INVEGA® (paliperidone) Extended-Release Tablets, the oral formulation of paliperidone, was first approved in 2006 in the U.S. for the acute treatment of schizophrenia. In March 2007, INVEGA was approved for the maintenance treatment of schizophrenia in the U.S. It was also approved for the treatment of schizophrenia in the European Union in June 2007.

Worldwide, it is estimated that one person in every 100 develops schizophrenia, one of the most serious types of mental illness4. An estimated 2.4 million Americans have schizophrenia, with men and women affected equally5. The disease is marked by positive symptoms (hallucinations and delusions) and negative symptoms (depression, blunted emotions, and social withdrawal), as well by disorganized thinking, speech and behavior.
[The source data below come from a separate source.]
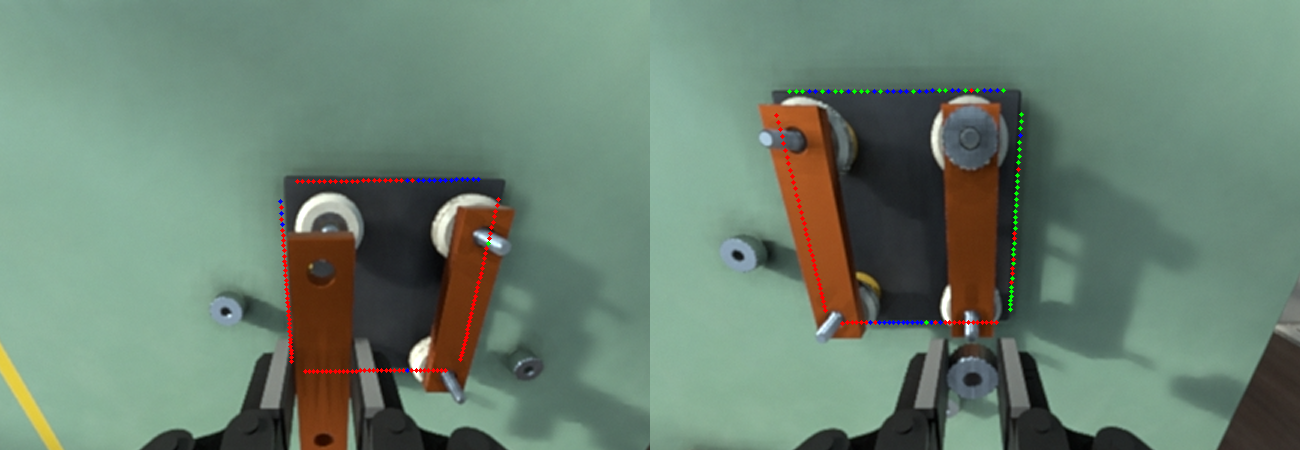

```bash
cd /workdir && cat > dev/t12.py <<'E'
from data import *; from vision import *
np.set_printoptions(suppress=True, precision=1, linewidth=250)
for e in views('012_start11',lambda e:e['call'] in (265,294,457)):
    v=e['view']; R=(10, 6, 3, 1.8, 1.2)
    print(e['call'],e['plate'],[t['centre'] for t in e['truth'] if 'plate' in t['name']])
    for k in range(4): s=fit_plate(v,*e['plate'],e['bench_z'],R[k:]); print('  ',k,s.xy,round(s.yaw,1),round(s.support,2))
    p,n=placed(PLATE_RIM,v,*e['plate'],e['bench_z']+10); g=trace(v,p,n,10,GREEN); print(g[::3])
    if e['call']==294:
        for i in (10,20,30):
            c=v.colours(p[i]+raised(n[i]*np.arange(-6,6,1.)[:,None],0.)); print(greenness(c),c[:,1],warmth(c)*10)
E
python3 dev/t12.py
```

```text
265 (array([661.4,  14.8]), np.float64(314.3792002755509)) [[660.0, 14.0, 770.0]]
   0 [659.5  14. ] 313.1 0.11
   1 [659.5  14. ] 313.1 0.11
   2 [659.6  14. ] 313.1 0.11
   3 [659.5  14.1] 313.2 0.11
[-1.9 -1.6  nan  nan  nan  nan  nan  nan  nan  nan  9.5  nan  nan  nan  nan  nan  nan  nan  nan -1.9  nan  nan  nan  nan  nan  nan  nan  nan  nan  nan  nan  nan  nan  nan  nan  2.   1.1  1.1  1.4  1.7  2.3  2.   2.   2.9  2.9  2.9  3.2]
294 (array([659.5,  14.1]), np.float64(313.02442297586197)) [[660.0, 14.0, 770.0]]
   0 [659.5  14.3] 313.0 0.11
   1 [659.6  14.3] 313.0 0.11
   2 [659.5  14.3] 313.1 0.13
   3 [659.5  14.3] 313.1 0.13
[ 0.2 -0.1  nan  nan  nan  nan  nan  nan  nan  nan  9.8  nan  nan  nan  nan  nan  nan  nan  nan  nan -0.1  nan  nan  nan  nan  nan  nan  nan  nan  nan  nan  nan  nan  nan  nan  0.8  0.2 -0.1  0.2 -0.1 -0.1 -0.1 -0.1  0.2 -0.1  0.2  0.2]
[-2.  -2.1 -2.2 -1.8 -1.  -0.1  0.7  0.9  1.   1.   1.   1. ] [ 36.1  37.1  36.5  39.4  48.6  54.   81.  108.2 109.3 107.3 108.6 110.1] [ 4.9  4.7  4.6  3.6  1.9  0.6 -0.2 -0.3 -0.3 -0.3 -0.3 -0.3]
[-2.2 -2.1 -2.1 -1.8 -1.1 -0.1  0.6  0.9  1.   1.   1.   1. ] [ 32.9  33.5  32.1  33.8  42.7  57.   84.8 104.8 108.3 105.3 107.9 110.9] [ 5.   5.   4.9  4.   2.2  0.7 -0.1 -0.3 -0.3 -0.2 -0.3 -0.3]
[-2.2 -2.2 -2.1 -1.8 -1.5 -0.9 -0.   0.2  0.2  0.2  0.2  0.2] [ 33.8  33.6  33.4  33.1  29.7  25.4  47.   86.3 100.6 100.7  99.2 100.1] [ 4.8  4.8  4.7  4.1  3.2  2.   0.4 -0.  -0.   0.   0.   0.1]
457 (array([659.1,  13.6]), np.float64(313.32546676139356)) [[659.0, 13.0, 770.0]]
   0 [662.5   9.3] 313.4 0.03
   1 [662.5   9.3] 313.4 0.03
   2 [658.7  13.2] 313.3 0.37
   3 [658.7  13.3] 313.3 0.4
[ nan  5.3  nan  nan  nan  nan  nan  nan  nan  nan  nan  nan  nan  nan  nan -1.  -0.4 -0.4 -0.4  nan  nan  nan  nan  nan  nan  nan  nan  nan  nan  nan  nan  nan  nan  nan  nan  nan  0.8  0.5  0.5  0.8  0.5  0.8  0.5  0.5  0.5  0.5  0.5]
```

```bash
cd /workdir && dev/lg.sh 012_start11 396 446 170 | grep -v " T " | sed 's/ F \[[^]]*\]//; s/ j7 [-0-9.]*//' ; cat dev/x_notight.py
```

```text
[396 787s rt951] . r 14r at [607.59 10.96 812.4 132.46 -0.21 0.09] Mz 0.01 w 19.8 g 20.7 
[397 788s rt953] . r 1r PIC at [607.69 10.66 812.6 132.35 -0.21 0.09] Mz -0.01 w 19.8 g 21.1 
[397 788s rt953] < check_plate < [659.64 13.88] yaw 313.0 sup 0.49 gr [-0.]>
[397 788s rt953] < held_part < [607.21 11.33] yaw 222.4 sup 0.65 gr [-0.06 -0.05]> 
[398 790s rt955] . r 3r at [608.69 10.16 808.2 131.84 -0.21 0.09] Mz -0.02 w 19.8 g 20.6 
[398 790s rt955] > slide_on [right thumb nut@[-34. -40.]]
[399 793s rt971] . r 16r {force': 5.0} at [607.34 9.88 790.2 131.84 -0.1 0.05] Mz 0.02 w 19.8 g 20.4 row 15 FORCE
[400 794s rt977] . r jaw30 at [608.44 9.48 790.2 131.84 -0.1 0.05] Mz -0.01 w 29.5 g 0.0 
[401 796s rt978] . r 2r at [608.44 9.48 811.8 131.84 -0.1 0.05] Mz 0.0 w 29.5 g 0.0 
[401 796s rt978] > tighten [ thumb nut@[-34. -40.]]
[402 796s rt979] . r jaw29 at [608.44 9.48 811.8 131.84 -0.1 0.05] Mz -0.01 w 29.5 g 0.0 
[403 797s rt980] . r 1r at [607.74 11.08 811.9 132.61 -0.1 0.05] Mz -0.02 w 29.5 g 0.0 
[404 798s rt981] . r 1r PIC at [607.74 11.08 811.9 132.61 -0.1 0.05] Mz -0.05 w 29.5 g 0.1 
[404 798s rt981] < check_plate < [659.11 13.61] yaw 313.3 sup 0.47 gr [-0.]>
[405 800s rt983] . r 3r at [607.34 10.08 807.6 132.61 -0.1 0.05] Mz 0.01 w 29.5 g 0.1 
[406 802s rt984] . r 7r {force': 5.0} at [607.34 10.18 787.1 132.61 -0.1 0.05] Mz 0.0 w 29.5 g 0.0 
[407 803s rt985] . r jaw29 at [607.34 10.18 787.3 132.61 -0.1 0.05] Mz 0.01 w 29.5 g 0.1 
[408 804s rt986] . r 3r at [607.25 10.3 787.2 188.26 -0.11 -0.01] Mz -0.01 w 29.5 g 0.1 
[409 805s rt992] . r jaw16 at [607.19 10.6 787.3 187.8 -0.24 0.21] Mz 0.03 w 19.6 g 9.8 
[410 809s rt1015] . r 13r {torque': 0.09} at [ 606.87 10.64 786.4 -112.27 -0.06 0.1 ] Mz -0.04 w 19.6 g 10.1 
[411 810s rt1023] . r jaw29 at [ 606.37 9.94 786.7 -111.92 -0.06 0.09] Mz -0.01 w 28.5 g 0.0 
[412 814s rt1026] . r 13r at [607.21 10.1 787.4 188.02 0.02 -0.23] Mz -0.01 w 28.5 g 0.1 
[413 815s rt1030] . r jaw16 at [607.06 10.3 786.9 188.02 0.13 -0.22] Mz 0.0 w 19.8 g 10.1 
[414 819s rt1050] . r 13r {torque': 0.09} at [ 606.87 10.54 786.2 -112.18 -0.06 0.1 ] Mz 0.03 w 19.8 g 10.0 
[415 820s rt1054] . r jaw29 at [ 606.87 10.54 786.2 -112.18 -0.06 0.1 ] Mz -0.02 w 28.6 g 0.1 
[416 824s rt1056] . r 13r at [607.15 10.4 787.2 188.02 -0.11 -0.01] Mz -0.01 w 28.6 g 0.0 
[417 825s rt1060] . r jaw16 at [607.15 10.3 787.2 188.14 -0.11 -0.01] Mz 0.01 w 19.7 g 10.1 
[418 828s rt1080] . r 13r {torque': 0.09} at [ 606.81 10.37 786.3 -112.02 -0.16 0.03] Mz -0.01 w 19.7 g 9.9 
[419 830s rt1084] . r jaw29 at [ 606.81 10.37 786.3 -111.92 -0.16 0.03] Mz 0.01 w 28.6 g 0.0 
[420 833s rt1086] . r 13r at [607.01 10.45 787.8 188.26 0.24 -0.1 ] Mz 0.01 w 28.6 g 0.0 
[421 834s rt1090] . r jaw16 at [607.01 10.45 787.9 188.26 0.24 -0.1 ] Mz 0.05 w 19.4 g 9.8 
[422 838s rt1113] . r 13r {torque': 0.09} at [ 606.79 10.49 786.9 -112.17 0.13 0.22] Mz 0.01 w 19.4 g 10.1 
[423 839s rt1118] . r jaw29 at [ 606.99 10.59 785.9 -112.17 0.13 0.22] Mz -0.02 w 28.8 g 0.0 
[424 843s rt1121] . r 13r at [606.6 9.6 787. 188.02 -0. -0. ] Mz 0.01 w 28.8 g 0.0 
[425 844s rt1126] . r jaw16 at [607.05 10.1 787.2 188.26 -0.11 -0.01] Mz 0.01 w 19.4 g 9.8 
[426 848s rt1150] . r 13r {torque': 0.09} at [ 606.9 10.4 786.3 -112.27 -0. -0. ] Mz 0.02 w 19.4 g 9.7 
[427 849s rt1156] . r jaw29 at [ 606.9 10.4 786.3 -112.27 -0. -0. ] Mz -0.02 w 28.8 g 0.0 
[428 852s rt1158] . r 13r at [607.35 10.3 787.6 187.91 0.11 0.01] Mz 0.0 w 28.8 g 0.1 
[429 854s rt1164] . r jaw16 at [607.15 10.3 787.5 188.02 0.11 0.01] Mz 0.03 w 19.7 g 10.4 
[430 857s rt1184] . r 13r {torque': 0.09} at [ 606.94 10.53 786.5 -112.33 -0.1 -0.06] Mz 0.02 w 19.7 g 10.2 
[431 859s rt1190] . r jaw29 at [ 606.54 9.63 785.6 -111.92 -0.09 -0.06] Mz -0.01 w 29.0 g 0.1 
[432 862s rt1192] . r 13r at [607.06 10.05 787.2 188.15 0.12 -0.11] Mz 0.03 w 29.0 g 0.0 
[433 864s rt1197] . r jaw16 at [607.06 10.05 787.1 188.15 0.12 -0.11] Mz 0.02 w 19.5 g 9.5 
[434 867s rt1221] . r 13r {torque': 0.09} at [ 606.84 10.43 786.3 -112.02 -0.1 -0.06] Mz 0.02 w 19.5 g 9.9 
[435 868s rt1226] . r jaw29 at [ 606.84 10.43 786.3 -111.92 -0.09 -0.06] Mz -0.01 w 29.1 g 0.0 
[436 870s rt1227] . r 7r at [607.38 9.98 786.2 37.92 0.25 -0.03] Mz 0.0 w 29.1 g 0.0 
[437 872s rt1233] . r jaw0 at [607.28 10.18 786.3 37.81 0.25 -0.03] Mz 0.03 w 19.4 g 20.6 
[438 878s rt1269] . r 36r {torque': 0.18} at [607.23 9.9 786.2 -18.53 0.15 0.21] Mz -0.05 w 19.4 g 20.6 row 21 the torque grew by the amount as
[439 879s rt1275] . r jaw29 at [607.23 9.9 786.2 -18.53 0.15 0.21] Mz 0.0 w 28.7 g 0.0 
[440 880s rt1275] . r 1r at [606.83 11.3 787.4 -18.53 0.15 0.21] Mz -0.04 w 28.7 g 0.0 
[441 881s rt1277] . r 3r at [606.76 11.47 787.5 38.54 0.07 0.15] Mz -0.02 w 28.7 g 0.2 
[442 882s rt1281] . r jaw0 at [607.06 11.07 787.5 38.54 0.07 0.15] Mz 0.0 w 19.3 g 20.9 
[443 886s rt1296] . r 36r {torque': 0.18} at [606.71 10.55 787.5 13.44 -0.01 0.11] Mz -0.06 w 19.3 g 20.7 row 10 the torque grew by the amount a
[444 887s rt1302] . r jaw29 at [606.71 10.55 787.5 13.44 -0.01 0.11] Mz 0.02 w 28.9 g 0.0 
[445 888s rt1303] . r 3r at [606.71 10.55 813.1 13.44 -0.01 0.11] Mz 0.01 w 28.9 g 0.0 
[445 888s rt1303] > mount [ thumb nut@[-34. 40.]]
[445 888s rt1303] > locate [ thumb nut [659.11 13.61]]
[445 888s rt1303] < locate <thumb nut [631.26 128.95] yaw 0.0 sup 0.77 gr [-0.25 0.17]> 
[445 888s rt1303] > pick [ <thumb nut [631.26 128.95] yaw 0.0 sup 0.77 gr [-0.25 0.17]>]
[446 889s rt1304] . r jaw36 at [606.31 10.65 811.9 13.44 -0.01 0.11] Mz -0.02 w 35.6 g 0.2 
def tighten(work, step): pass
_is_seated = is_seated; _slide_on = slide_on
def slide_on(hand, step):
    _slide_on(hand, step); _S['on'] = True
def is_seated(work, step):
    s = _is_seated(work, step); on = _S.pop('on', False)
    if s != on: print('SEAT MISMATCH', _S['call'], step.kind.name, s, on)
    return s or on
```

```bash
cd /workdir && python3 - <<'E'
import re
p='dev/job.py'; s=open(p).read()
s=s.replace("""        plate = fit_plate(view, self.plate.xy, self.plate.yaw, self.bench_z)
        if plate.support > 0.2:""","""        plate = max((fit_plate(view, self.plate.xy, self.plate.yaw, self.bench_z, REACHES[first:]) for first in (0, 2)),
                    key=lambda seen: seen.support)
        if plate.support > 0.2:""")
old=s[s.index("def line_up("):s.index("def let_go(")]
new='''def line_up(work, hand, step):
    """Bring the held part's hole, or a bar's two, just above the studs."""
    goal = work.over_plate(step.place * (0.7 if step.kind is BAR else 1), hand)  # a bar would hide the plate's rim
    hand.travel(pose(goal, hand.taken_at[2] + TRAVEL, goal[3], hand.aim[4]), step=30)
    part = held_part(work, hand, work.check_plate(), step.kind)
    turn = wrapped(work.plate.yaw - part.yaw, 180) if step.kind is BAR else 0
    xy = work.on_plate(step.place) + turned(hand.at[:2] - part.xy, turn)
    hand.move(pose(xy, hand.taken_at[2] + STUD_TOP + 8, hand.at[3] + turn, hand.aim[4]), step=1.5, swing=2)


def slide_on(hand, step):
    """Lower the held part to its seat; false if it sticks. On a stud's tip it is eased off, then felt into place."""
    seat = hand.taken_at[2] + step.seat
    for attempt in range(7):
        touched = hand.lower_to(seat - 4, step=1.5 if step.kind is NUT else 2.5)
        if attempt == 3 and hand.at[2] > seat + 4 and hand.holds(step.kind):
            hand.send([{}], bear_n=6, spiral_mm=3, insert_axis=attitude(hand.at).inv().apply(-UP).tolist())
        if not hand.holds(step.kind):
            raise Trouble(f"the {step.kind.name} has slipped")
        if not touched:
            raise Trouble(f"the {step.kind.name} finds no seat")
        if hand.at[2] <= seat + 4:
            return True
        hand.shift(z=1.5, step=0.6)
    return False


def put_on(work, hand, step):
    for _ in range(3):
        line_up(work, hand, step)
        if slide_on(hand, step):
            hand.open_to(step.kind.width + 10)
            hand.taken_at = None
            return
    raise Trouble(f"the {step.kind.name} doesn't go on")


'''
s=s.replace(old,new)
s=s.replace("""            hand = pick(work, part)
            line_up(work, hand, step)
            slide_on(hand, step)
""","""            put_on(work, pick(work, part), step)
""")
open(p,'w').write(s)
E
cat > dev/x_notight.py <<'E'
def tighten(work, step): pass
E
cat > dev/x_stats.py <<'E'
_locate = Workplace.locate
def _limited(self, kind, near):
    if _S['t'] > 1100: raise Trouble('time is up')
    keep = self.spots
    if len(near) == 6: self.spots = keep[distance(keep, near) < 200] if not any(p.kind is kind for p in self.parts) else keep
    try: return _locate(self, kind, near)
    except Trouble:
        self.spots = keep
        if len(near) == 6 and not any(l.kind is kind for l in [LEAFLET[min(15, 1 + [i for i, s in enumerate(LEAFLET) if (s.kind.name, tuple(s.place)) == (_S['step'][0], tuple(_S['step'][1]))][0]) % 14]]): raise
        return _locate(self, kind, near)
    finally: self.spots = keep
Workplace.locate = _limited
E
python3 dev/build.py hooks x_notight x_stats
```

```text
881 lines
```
The study was sponsored by Johnson & Johnson Pharmaceutical Research and Development, L.L.C. (J&JPRD). Once approved, Janssen, Division of Ortho-McNeil-Janssen Pharmaceuticals, Inc. will market paliperidone palmitate in the U.S.

* Professor Wolfgang Fleischhacker has been a consultant, served on advisory boards and received research grants from J&JPRD and Janssen, Division of Ortho-McNeil-Janssen Pharmaceuticals, Inc.